Памятуя, что в разговоре с кем-то я называл имя Рильке, я уже не удивился, увидев на столе немного потрепанную книгу «Рылеев — поэт и декабрист», а так же «Избранное» Максима Рыльского. Последняя была к тому же на украинском языке.
Подарили мне и Гумилева: правда, не стихи Николая Степановича, а монографию его сына, Льва Николаевича, «Этногенез и биосфера Земли». Подарили и видеокассеты: два фильма с участием Жюльет Бинош. Нужно ли говорить, что это были именно «Английский пациент» и «Шoколад»?

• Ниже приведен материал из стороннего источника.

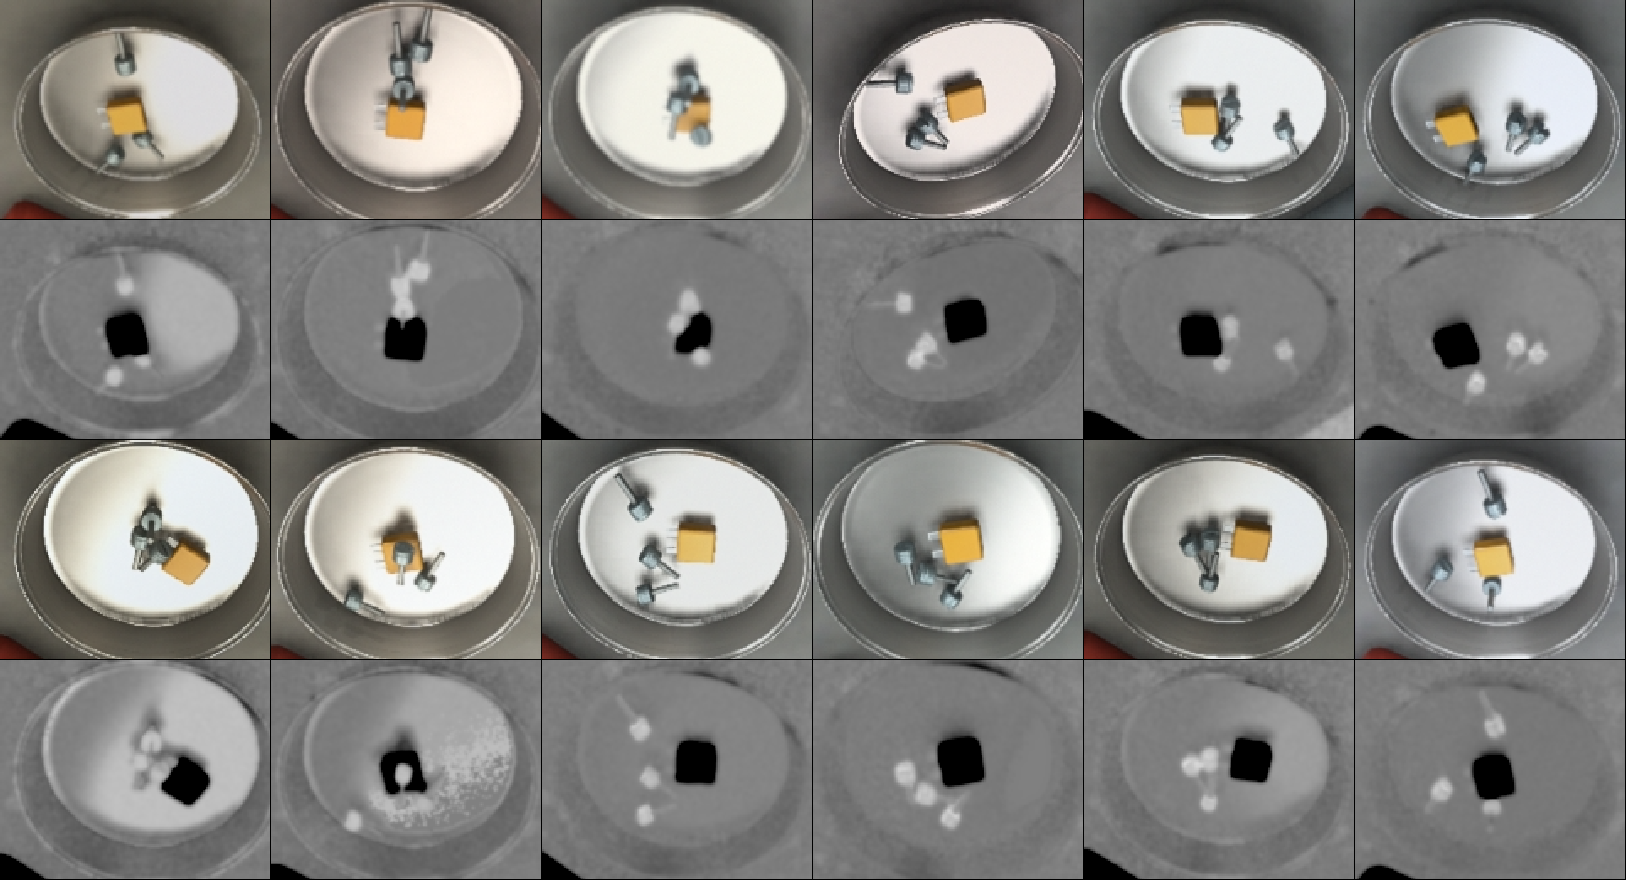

И лишь один Левушкин, старый добрый Левушкин, действительно порадовал. Как и обещал, раздобыл роскошный комплект «Антология Битлз» — шесть компакт-дисков в элегантных мелованных обложках. Здесь было все: и «Help», и «Hey, Jude», и «Girl», и моя самая любимая вещь — «Norwegian Wood». С ней мы получили первое место на конкурсе худсамодеятельности в институте.
Гости ушли, а я прибирал квартиру и все думал: жаль, что ни Рильке, ни Дали так и не добрались до подарочного стола. Но потом я взял в руки «Антологию» — и жалость исчезла. Я включил Си-Ди плэер, нашел трэк с «Norwegian Wood» и приготовился услышать вступительные аккорды на ситаре в исполнении Харрисона. Ситар там просто замечательный!
Нет, все-таки молодец этот Левушкин. Недаром что — сам битломан. Вот что значит — из одного города! Вот что значит — двадцать лет знакомы!
Однако никакого ситара я так и не услышал. Полились скрипки, вступили волторны, и вместо родного, чуть надтреснутого голоса Леннона раздался аккуратный кларнет. В ужасе я схватил футляр из под Си-Ди, присмотрелся и охнул: под курсивным, во всю обложку, заголовком «Битлз» мелким шрифтом было набрано: «В исполнении Лионского симфонического оркестра. Дирижер Андрэ Бешери». Эх, Левушкин, Левушкин. А еще — из одного города! А еще — двадцать лет знакомы!
Tак в жизни моей начался второй круг подарочного ада. Теперь после каждого праздника в гараже появлялись цветастые натюрморты — в рамках и без — с розами, виноградом, грушами, кусками сыра и даже колбасой. В дальнем правом углу я складировал изображения кошечек, курочек, козочек и уточек. Отдельно помещались собаки — немецкие овчарки, кокер-спаниэли, ирландские сеттеры, чи-хуа-хуа и мопсы.